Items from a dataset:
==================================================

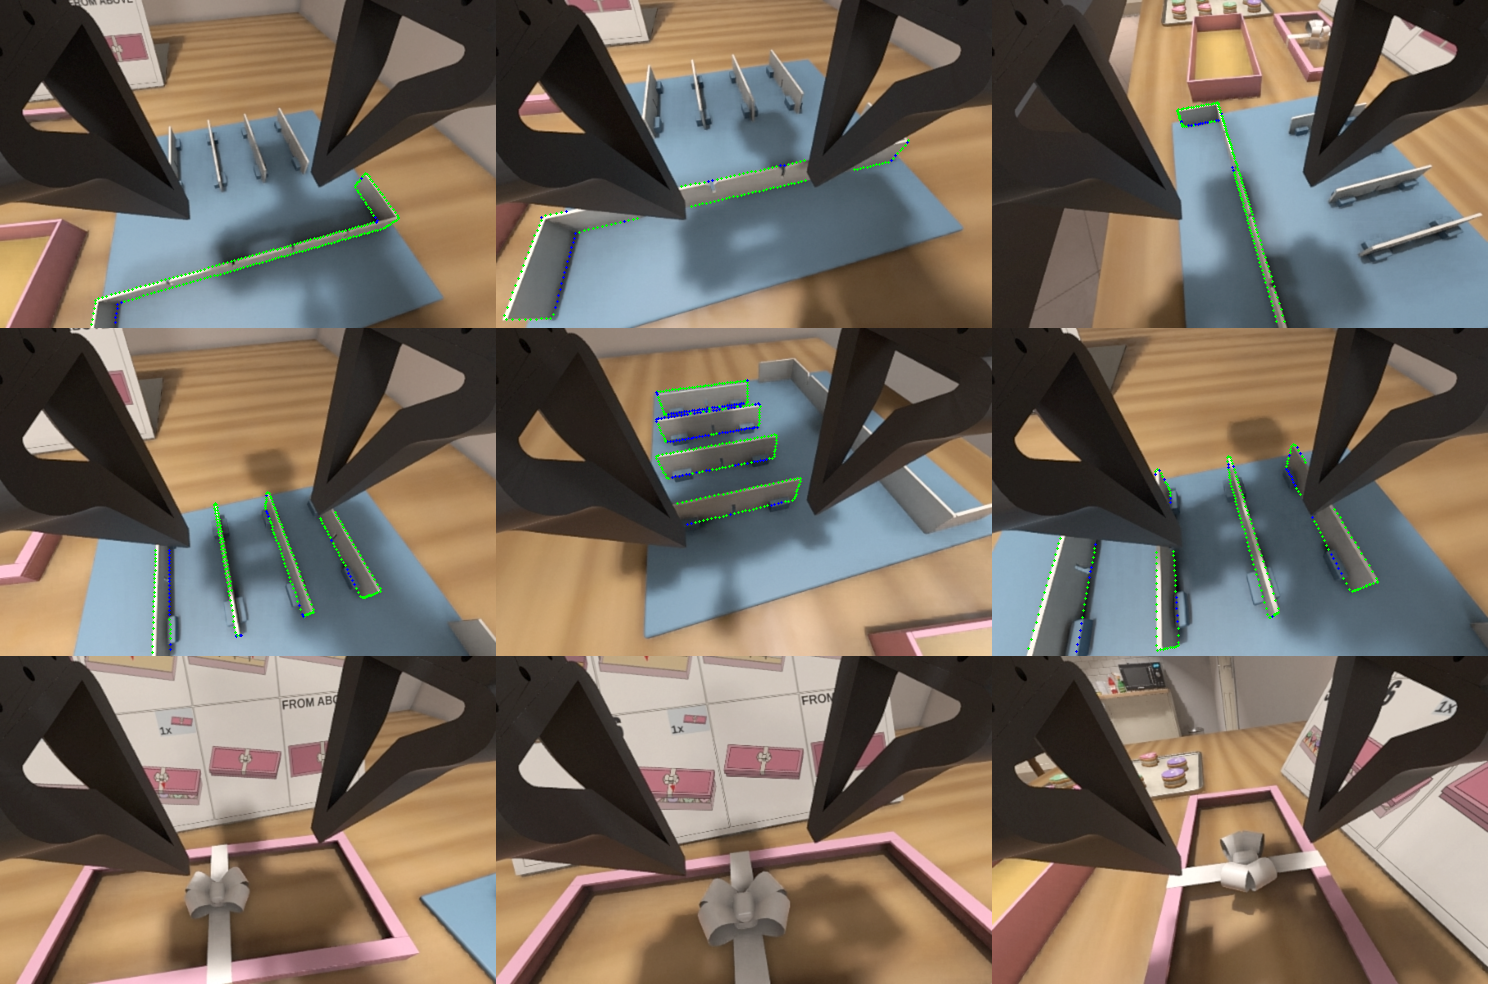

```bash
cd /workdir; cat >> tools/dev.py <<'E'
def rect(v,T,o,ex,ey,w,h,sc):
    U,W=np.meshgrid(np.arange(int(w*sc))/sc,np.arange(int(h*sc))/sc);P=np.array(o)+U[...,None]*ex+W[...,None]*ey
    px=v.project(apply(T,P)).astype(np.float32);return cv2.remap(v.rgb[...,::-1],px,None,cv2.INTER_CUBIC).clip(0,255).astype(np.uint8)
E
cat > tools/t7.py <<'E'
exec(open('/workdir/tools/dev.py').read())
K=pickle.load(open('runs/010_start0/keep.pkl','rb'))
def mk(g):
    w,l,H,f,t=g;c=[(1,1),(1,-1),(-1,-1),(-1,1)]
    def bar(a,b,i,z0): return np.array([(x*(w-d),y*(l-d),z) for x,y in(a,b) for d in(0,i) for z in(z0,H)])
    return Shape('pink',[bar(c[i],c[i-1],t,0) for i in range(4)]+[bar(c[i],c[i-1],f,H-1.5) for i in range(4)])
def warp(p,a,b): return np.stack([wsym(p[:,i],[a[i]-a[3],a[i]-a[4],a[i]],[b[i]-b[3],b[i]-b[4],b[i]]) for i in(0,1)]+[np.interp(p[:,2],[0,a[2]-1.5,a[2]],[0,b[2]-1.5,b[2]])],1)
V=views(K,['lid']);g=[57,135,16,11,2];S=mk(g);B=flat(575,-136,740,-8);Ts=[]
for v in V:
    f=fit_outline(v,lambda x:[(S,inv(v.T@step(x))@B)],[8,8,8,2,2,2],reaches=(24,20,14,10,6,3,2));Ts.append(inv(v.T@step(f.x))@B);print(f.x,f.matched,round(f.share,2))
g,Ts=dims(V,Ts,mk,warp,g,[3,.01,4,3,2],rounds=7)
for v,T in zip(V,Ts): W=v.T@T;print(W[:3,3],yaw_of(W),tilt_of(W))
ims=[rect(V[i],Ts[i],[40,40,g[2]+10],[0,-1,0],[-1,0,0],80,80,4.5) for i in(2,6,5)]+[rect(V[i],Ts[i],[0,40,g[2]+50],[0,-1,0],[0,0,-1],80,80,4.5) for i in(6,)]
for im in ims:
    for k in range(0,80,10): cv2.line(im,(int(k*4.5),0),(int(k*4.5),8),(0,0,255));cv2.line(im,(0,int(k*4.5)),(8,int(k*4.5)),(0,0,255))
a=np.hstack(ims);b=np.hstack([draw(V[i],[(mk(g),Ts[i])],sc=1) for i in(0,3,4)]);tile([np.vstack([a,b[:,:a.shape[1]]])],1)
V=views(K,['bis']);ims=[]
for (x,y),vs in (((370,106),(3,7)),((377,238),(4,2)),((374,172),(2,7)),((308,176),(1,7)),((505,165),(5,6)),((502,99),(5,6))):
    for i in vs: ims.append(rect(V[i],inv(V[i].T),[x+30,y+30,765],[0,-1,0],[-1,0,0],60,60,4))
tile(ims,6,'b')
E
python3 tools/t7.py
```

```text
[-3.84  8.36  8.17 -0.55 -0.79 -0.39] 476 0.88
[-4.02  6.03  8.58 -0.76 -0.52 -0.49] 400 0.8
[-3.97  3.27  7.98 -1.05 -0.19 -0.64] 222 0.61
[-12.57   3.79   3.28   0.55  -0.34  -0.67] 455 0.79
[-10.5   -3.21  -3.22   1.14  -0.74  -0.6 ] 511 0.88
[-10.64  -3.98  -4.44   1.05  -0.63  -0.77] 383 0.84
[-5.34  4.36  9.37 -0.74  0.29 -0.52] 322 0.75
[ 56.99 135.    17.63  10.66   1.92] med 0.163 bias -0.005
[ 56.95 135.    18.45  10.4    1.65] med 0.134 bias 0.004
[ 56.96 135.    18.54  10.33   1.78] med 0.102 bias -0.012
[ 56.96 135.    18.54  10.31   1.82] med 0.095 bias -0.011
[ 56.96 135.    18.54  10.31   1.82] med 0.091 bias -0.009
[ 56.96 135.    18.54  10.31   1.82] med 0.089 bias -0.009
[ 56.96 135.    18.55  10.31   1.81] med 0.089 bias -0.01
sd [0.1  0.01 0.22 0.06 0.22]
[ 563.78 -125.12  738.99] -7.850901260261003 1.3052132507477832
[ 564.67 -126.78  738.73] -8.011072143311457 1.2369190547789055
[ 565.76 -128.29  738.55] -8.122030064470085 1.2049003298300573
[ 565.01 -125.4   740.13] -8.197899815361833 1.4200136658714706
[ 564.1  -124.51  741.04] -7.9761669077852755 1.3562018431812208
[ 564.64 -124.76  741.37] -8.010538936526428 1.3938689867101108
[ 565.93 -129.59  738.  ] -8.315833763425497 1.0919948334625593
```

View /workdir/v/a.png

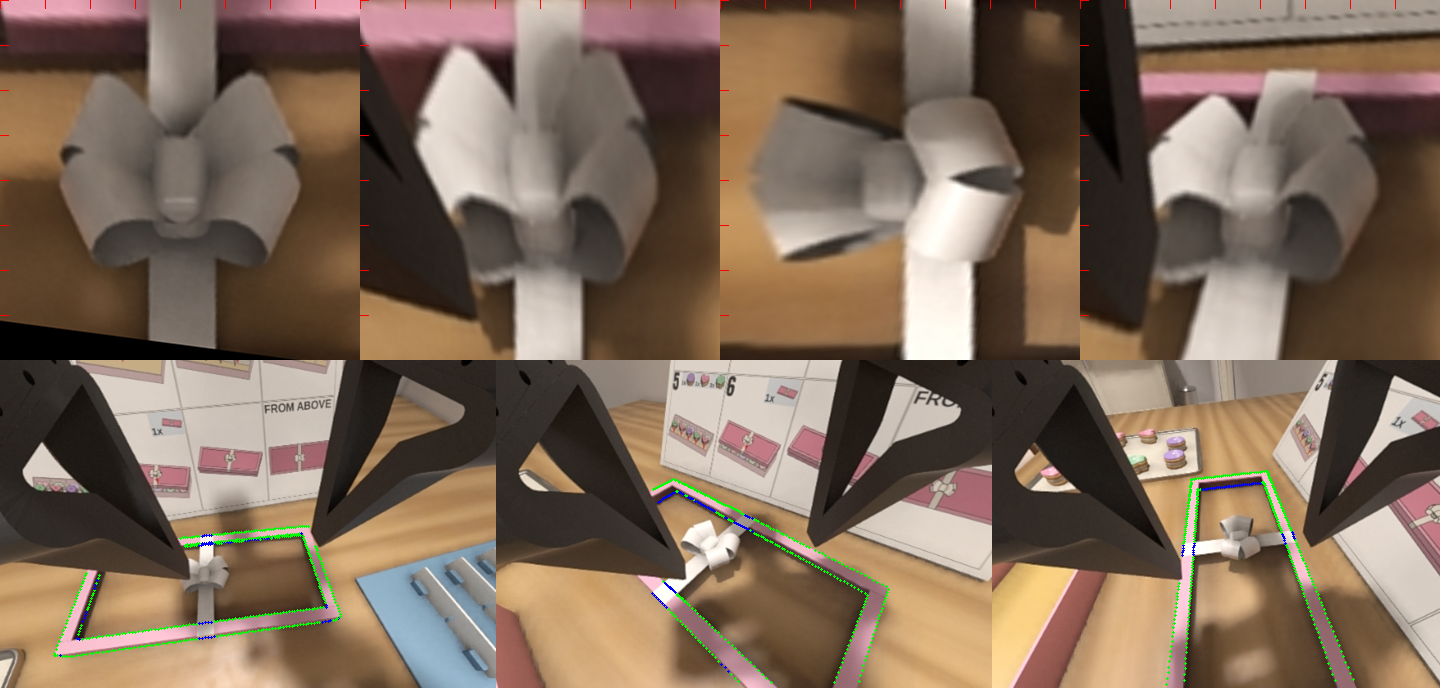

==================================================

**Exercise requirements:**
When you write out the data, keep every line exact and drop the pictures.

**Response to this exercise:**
```bash
cd /workdir; cat >> tools/dev.py <<'E'
def rect(v,T,o,ex,ey,w,h,sc):
    U,W=np.meshgrid(np.arange(int(w*sc))/sc,np.arange(int(h*sc))/sc);P=np.array(o)+U[...,None]*ex+W[...,None]*ey
    px=v.project(apply(T,P)).astype(np.float32);return cv2.remap(v.rgb[...,::-1],px,None,cv2.INTER_CUBIC).clip(0,255).astype(np.uint8)
E
cat > tools/t7.py <<'E'
exec(open('/workdir/tools/dev.py').read())
K=pickle.load(open('runs/010_start0/keep.pkl','rb'))
def mk(g):
    w,l,H,f,t=g;c=[(1,1),(1,-1),(-1,-1),(-1,1)]
    def bar(a,b,i,z0): return np.array([(x*(w-d),y*(l-d),z) for x,y in(a,b) for d in(0,i) for z in(z0,H)])
    return Shape('pink',[bar(c[i],c[i-1],t,0) for i in range(4)]+[bar(c[i],c[i-1],f,H-1.5) for i in range(4)])
def warp(p,a,b): return np.stack([wsym(p[:,i],[a[i]-a[3],a[i]-a[4],a[i]],[b[i]-b[3],b[i]-b[4],b[i]]) for i in(0,1)]+[np.interp(p[:,2],[0,a[2]-1.5,a[2]],[0,b[2]-1.5,b[2]])],1)
V=views(K,['lid']);g=[57,135,16,11,2];S=mk(g);B=flat(575,-136,740,-8);Ts=[]
for v in V:
    f=fit_outline(v,lambda x:[(S,inv(v.T@step(x))@B)],[8,8,8,2,2,2],reaches=(24,20,14,10,6,3,2));Ts.append(inv(v.T@step(f.x))@B);print(f.x,f.matched,round(f.share,2))
g,Ts=dims(V,Ts,mk,warp,g,[3,.01,4,3,2],rounds=7)
for v,T in zip(V,Ts): W=v.T@T;print(W[:3,3],yaw_of(W),tilt_of(W))
ims=[rect(V[i],Ts[i],[40,40,g[2]+10],[0,-1,0],[-1,0,0],80,80,4.5) for i in(2,6,5)]+[rect(V[i],Ts[i],[0,40,g[2]+50],[0,-1,0],[0,0,-1],80,80,4.5) for i in(6,)]
for im in ims:
    for k in range(0,80,10): cv2.line(im,(int(k*4.5),0),(int(k*4.5),8),(0,0,255));cv2.line(im,(0,int(k*4.5)),(8,int(k*4.5)),(0,0,255))
a=np.hstack(ims);b=np.hstack([draw(V[i],[(mk(g),Ts[i])],sc=1) for i in(0,3,4)]);tile([np.vstack([a,b[:,:a.shape[1]]])],1)
V=views(K,['bis']);ims=[]
for (x,y),vs in (((370,106),(3,7)),((377,238),(4,2)),((374,172),(2,7)),((308,176),(1,7)),((505,165),(5,6)),((502,99),(5,6))):
    for i in vs: ims.append(rect(V[i],inv(V[i].T),[x+30,y+30,765],[0,-1,0],[-1,0,0],60,60,4))
tile(ims,6,'b')
E
python3 tools/t7.py
```

```text
[-3.84  8.36  8.17 -0.55 -0.79 -0.39] 476 0.88
[-4.02  6.03  8.58 -0.76 -0.52 -0.49] 400 0.8
[-3.97  3.27  7.98 -1.05 -0.19 -0.64] 222 0.61
[-12.57   3.79   3.28   0.55  -0.34  -0.67] 455 0.79
[-10.5   -3.21  -3.22   1.14  -0.74  -0.6 ] 511 0.88
[-10.64  -3.98  -4.44   1.05  -0.63  -0.77] 383 0.84
[-5.34  4.36  9.37 -0.74  0.29 -0.52] 322 0.75
[ 56.99 135.    17.63  10.66   1.92] med 0.163 bias -0.005
[ 56.95 135.    18.45  10.4    1.65] med 0.134 bias 0.004
[ 56.96 135.    18.54  10.33   1.78] med 0.102 bias -0.012
[ 56.96 135.    18.54  10.31   1.82] med 0.095 bias -0.011
[ 56.96 135.    18.54  10.31   1.82] med 0.091 bias -0.009
[ 56.96 135.    18.54  10.31   1.82] med 0.089 bias -0.009
[ 56.96 135.    18.55  10.31   1.81] med 0.089 bias -0.01
sd [0.1  0.01 0.22 0.06 0.22]
[ 563.78 -125.12  738.99] -7.850901260261003 1.3052132507477832
[ 564.67 -126.78  738.73] -8.011072143311457 1.2369190547789055
[ 565.76 -128.29  738.55] -8.122030064470085 1.2049003298300573
[ 565.01 -125.4   740.13] -8.197899815361833 1.4200136658714706
[ 564.1  -124.51  741.04] -7.9761669077852755 1.3562018431812208
[ 564.64 -124.76  741.37] -8.010538936526428 1.3938689867101108
[ 565.93 -129.59  738.  ] -8.315833763425497 1.0919948334625593
```

View /workdir/v/a.png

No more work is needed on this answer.